A PAIR OF QUEEN ANNE SILVER FIRE DOGS

Details
A PAIR OF QUEEN ANNE SILVER FIRE DOGS
CIRCA 1710

On two paw and ball supports with ropetwist band and molded drop, rising to a knopped stem with fluted umbrella, surmounted by a molded knop and baluster flame finial, engraved with a crest, with iron billet bars, apparently unmarked-- 18 7/8in.(47.8cm.) high (2)
Provenance
Clandon Park, Surrey, presumably made for Thomas, 1st Baron Onslow
The Dowager Countess of Onslow, Christie's, London, July 11, 1984, lot 354
Literature
Michael Clayton, Christie's Pictorial History of English and American Silver, 1985, p.130, fig. 3

Lot Essay

The crest is that of Onslow, presumably for Richard Onslow, born in 1654, who succeeded to his father's baronetcy in 1688. He was speaker of the House of Commons 1708-1710, a post which his nephew Arther Onslow held during the reign of George II. He served as a Lord of the Treasury, Chancellor and Under Treasurer of the Exchequer and in 1715 he was appointed Teller of the Exchequer for life on account, it was said, of the great services he provided to the family of William of Orange.

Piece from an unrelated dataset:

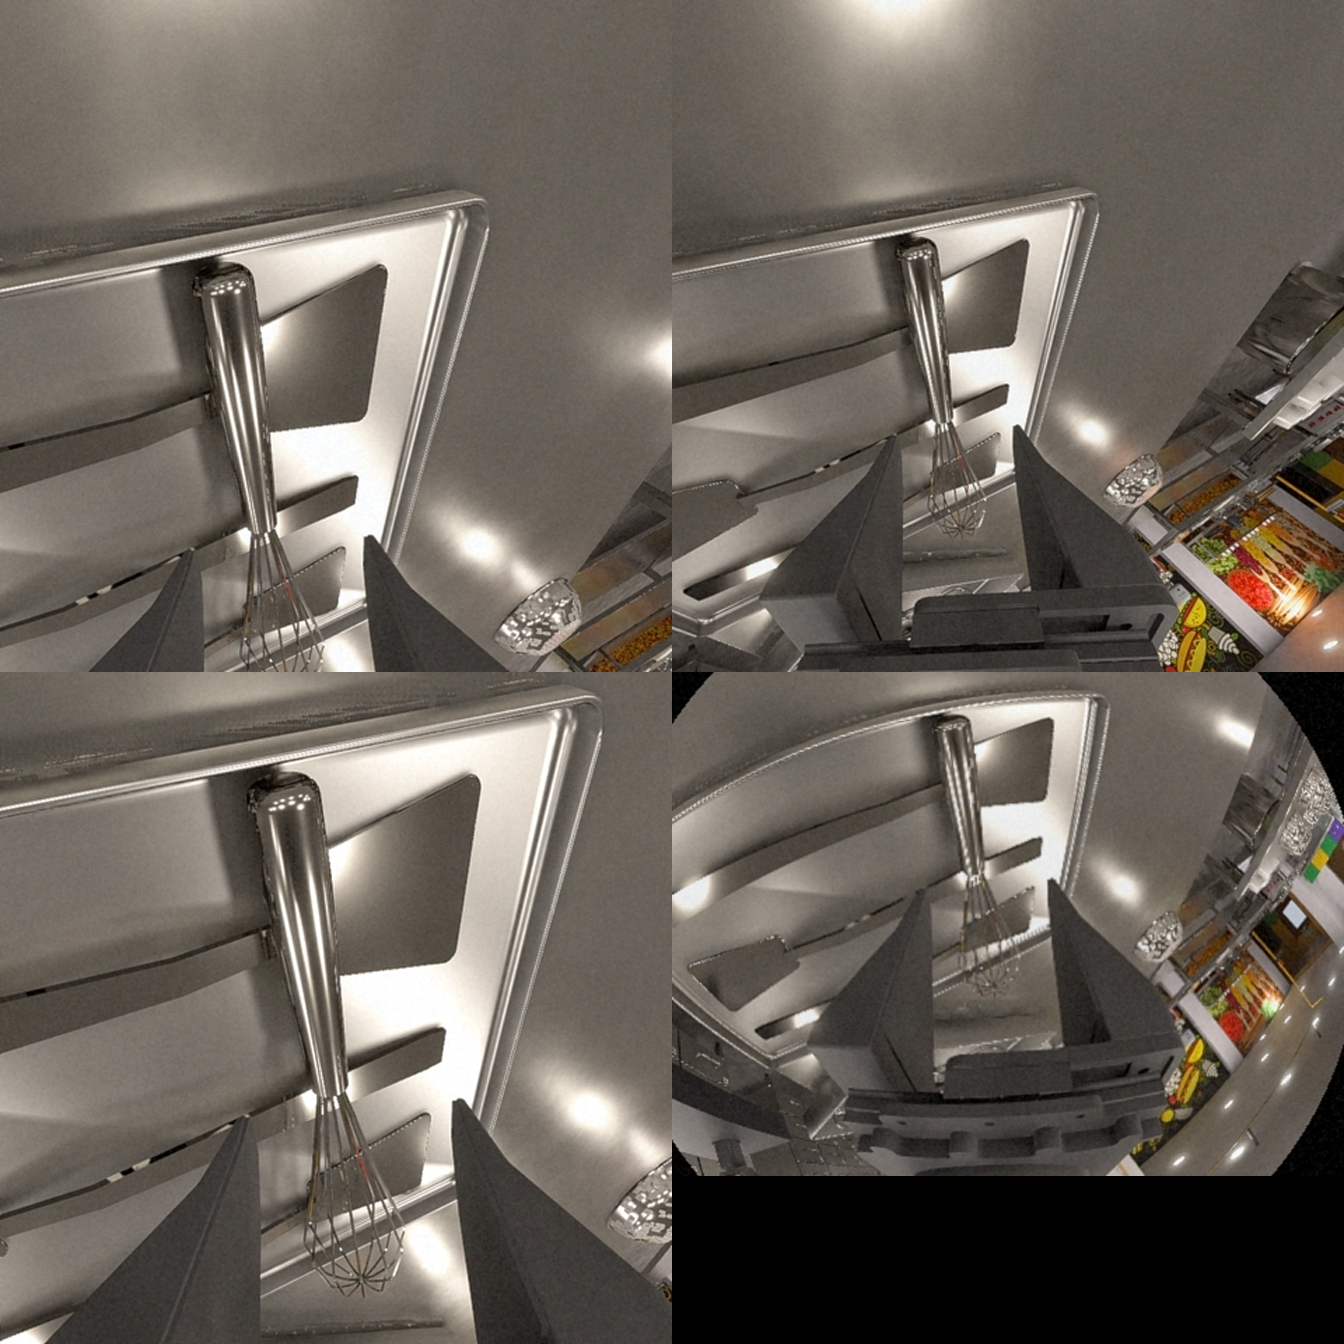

He married in 1676 Elizabeth, daughter of Sir Henry Tulse, and in 1716 he was created Baron Onslow. It is likely that these fire dogs date from before his elevation to the peerage, after which it would be customary to include a peer's coronet with the crest. He died in November 1717 and his widow "drowned herself being melancholy" in a pond at Croydon the following November.